A quick death would be merciful. Korren does not deserve mercy.
I crouch beside him and grip his jaw, forcing him to meet my eyes. "You wanted my territory. You used my mate as an excuse to take it. You sent wolves to hurt her while I was away." I lean closer until my breath fogs against his tear-streaked face. "I want you to remember this moment in whatever hell awaits you. I want you to remember that you lost everything because you tried to take what belongs to me."
Then I tear out his throat with my bare hands.
The blood is hot against my skin, pumping weakly as his heart struggles to understand that it no longer has anywhere to send its contents. I watch him bleed out, making sure the last thing he sees is the face of the wolf who destroyed him.
When it is finished, I rise and turn to face the battlefield.
Korren's wolves have gone still. Some have already shifted to human form, their heads bowed in submission. Others remain frozen in their wolf shapes, uncertain whether to fight or flee. The battle is over. Their alpha is dead, their cause is lost, and every one of them knows that challenging me now would be suicide.

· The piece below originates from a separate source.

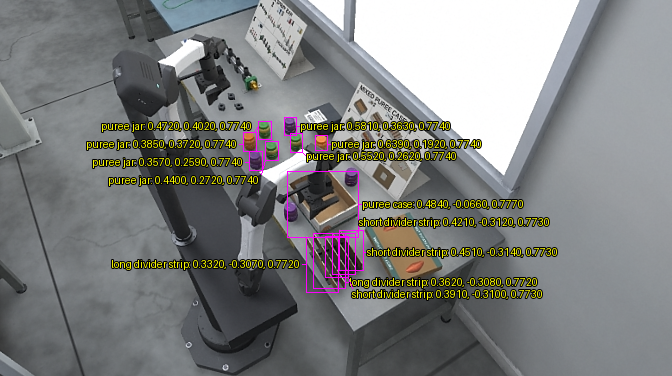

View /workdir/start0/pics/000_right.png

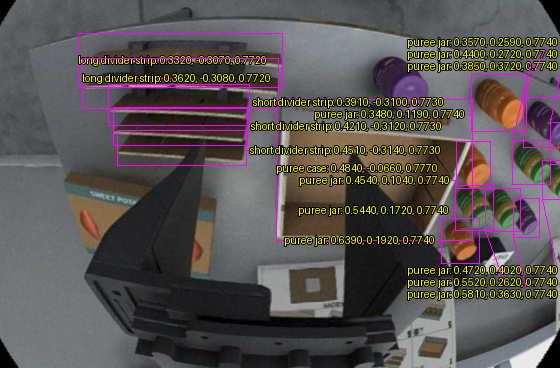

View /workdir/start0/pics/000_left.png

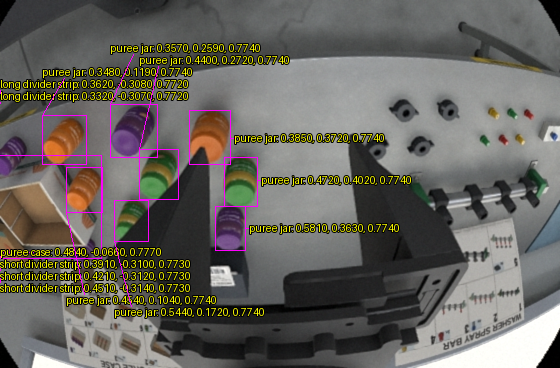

"Anyone else?" My voice carries across the blood-soaked snow. "Anyone else want to threaten my pack? My territory? My mate?"
Silence answers me. Then, one by one, the enemy wolves lower themselves to the ground. Bellies exposed. Throats bared.The ancient gestures of surrender and submission, offered to the alpha who has proven himself the stronger.
I do not acknowledge them. I turn and begin walking back toward the keep, leaving Torben to handle the aftermath. There will be time for politics later. Time for absorbing Korren's territory, for dealing with his surviving wolves, for all the tedious work that follows victory.
My legs are heavy with exhaustion, each step dragging through the blood-soaked snow. The fury that carried me through the battle is fading, leaving behind the bone-deep weariness of a body pushed past its limits. I have not slept since the night before the march. Have not eaten since dawn yesterday. The wounds I barely noticed during the fighting make themselves known now, a dozen cuts and gashes that throb in time with my heartbeat.
But through the bond, I sense her. Pain faded to a dull ache, which means her wounds are not severe. And beneath the discomfort, something else. Something that feels like pride and exhaustion and fierce, defiant joy. She fought. She survived. And she is waiting for me.
My pace quickens without conscious decision. The trudge becomes a walk, the walk becomes a lope, and then I am running, exhaustion forgotten, wounds ignored, nothing mattering except closing the distance between us.
She is alive. She is waiting. And I will not make her wait a moment longer than necessary.
The keep comes into view as the light begins to fade, and I push harder despite the exhaustion dragging at my limbs.
The gates stand open, which should alarm me, but I can see the guards on the walls and smell the familiar scents of my pack drifting on the evening air. The attack has been repelled. The fortress held. And there, standing in the center of the courtyard with blood on her clothes and a sword still strapped to her hip, is Iris.
She looks like something forged in battle rather than born from it. Her dark hair is tangled and matted with gore. A bandage wraps around her ribs, visible through the torn fabric of her shirt. Bruises darken her jaw and her knuckles are split and swollen. She has never been more beautiful.
I slow to a walk as I approach, giving her time to see what I have become. Blood coats my skin from hairline to heel, dried brown in some places and still glistening red in others. My hands are crusted with it, my nails torn from tearing through flesh and bone. I am the beast they have always whispered about, the monster that lurks beneath the alpha's civilized mask, and I will not pretend otherwise.
She does not flinch. She does not step back or look away or show any sign of the fear that should be flooding through her at the sight of me. Instead, she walks forward, steady and deliberate, closing the distance between us until she stands close enough to touch.
Then she presses her forehead against my chest, directly over my heart, and breathes.
"You're alive."
The words are quiet, meant only for me, and something loosens in my chest at the sound of them. I have been held together by fury and adrenaline for hours, running on nothing but the need to reach her, and now that she is here, now that she is real and solid and warm against my blood-soaked skin, the edges of that control begin to fray.
"I told you I'd come back." My voice is rough, scraped raw from the sounds I made while killing. My hand comes up to cup the back of her head, fingers tangling in her matted hair. "You had my word, remember?"
"You're covered in blood."
"Most of it isn't mine."
She pulls back just enough to look at my face, and I brace myself for what I might see in her eyes. Horror. Revulsion. The dawning realization that she has bound herself to something more monster than man.
What I see instead is understanding. Acceptance. And beneath that, a dark approval that makes my breath catch.
"Korren?" she asks.
"Dead."
She nods once, something settling in her expression, and takes my hand to lead me into the keep. We pass the wolves who bow their heads as we walk by, through corridors that still smell of smoke and blood, up the stairs to my chambers. The guards who usually stand watch are absent, dismissed or dead, and she pushes open the door without hesitation.
The room is exactly as I left it. Furs piled on the bed where we lay together the night before the battle. The lingering scent of our mingled arousal still clinging to the fabric.